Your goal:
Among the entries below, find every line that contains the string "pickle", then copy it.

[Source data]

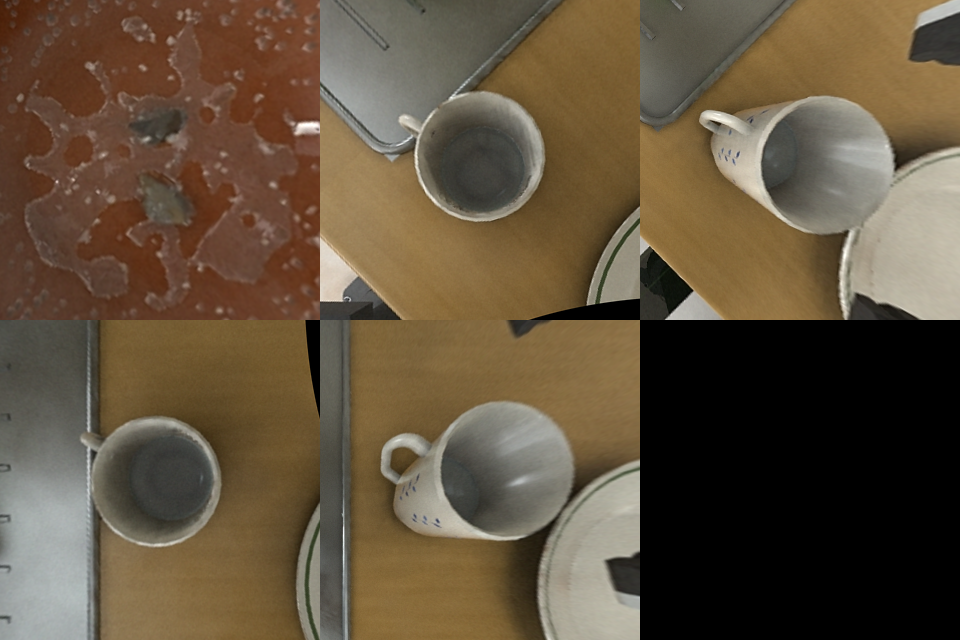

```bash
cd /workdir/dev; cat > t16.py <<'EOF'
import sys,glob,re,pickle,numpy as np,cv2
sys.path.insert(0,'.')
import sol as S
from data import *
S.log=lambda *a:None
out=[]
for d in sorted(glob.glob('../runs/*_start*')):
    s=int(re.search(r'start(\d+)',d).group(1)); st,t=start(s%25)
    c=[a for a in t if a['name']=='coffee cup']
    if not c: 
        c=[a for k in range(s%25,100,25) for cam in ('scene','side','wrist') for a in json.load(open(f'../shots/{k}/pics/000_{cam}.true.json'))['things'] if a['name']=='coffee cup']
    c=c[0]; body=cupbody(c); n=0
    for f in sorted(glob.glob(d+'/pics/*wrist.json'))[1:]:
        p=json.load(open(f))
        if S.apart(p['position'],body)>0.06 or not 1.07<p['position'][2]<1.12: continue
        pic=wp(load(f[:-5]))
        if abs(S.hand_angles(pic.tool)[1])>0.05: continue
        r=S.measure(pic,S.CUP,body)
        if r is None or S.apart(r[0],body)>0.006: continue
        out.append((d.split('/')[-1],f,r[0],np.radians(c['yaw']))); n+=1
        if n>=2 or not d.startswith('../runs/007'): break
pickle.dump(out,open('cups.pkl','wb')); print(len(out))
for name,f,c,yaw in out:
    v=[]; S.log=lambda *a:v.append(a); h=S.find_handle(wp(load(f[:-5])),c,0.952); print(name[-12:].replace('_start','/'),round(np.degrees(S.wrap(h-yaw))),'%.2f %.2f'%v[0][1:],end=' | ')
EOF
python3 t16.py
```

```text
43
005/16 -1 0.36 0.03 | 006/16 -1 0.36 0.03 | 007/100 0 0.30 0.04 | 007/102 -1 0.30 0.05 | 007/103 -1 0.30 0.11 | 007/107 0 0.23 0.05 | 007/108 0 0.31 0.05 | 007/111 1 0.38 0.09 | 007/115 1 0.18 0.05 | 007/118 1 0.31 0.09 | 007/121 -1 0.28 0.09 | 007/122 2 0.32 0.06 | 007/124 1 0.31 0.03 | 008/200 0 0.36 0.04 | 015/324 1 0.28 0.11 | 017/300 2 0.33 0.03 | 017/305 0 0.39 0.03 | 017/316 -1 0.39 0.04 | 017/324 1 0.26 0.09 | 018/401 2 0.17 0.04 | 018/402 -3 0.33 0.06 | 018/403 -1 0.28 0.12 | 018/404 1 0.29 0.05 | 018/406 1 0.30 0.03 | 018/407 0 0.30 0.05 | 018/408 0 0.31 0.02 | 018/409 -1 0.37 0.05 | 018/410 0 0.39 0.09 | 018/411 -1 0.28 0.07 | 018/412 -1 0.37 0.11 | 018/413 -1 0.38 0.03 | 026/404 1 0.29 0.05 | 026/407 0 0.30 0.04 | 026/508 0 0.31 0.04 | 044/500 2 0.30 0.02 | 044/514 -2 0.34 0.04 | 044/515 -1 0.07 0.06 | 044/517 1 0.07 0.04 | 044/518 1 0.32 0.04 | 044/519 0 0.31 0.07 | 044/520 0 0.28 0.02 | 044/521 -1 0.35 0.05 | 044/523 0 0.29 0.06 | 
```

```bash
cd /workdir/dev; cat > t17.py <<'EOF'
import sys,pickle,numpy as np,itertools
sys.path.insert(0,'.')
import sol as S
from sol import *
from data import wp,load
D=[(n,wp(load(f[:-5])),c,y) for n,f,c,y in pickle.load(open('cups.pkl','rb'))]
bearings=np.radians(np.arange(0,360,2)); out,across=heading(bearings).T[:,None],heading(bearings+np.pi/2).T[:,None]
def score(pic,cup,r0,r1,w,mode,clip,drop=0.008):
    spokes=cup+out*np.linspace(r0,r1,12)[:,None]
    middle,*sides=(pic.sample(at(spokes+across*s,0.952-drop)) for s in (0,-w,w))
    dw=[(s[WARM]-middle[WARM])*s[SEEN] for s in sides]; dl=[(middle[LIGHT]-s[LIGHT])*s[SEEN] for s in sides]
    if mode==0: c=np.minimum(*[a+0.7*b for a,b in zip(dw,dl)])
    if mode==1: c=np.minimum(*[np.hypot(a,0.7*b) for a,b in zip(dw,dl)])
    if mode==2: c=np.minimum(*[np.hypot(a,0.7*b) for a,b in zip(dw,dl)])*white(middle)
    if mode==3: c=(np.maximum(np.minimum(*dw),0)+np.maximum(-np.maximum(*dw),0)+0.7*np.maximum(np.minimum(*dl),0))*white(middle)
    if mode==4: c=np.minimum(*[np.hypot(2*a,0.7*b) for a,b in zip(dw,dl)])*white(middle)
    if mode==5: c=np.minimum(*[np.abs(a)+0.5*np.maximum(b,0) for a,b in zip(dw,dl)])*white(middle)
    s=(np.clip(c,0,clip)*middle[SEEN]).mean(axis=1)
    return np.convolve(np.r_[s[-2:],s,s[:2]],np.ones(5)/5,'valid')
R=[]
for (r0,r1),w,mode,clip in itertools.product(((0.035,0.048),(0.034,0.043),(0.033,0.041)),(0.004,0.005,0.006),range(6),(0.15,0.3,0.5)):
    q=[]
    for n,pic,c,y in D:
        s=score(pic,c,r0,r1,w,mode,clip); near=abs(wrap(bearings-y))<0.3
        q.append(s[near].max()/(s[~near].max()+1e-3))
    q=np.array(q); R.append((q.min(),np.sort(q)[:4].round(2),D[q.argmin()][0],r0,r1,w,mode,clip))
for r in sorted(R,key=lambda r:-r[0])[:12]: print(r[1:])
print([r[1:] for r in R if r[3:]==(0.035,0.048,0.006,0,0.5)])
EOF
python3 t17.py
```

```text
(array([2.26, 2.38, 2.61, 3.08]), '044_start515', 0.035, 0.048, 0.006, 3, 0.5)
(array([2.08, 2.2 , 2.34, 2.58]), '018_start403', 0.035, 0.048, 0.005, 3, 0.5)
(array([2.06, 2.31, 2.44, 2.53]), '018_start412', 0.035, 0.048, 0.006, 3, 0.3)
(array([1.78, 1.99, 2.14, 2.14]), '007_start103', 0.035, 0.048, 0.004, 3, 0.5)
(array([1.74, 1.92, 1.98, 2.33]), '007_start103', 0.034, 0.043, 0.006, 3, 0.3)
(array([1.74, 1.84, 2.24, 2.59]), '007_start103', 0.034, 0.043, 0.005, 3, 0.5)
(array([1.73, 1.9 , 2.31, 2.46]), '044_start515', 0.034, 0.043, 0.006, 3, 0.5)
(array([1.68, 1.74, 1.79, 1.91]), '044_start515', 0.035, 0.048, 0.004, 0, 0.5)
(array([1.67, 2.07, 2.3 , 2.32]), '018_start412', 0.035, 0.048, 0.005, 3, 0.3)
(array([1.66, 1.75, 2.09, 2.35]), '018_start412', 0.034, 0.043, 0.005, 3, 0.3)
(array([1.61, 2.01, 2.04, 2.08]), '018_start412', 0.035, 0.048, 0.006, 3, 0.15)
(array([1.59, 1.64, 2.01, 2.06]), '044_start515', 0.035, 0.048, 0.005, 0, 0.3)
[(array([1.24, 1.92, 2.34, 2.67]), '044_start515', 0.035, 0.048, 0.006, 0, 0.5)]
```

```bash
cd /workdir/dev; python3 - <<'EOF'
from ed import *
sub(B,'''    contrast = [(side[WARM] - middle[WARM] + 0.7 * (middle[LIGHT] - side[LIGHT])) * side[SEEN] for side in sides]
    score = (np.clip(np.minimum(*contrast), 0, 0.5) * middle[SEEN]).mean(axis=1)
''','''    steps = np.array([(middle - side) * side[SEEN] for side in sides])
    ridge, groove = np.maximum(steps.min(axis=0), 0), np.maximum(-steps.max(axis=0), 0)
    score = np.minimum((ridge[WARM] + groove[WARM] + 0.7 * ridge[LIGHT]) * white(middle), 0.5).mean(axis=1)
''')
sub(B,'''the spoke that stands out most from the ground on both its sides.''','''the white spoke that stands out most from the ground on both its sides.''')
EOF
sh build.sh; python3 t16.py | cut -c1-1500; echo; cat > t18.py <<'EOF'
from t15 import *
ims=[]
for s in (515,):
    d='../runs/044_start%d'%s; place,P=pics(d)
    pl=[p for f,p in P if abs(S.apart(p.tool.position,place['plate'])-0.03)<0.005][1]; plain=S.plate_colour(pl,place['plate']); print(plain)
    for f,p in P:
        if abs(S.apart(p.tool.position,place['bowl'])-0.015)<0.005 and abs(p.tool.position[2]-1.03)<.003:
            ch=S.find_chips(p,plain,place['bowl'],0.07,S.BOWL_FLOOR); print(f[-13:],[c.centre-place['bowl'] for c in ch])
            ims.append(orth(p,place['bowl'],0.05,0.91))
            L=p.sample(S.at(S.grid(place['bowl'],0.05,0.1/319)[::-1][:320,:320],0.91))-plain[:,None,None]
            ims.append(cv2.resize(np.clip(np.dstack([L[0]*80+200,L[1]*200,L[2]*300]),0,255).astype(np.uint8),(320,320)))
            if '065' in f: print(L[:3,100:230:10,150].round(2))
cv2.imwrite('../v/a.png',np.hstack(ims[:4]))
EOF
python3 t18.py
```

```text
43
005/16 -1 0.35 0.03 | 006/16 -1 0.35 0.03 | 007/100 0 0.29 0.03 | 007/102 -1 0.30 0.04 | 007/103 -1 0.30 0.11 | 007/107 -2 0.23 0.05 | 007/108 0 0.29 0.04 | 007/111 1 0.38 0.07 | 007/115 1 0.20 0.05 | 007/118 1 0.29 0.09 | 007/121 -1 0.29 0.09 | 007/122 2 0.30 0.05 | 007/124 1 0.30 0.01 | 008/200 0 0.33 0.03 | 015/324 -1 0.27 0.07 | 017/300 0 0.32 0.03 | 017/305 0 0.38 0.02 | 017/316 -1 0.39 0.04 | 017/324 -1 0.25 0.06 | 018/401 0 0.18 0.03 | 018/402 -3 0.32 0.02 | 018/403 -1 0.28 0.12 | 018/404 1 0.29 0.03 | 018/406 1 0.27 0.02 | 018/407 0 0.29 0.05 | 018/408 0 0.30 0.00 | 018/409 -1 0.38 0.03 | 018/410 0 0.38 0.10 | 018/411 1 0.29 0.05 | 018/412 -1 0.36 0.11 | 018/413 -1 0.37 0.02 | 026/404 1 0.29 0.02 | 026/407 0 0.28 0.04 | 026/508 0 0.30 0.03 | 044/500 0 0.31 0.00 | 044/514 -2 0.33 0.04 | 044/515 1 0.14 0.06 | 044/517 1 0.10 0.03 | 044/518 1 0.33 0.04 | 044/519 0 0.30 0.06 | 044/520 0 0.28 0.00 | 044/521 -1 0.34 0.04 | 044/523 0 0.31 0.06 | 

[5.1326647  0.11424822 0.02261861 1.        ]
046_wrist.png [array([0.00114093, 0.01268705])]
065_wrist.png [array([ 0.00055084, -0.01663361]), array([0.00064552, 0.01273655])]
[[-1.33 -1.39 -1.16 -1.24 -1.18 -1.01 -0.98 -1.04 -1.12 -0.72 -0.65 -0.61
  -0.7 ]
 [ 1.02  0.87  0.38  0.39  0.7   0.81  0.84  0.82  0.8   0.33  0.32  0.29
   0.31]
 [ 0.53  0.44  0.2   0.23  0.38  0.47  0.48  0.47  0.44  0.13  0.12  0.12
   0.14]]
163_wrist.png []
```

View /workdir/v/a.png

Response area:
import sys,glob,re,pickle,numpy as np,cv2
pickle.dump(out,open('cups.pkl','wb')); print(len(out))
import sys,pickle,numpy as np,itertools
D=[(n,wp(load(f[:-5])),c,y) for n,f,c,y in pickle.load(open('cups.pkl','rb'))]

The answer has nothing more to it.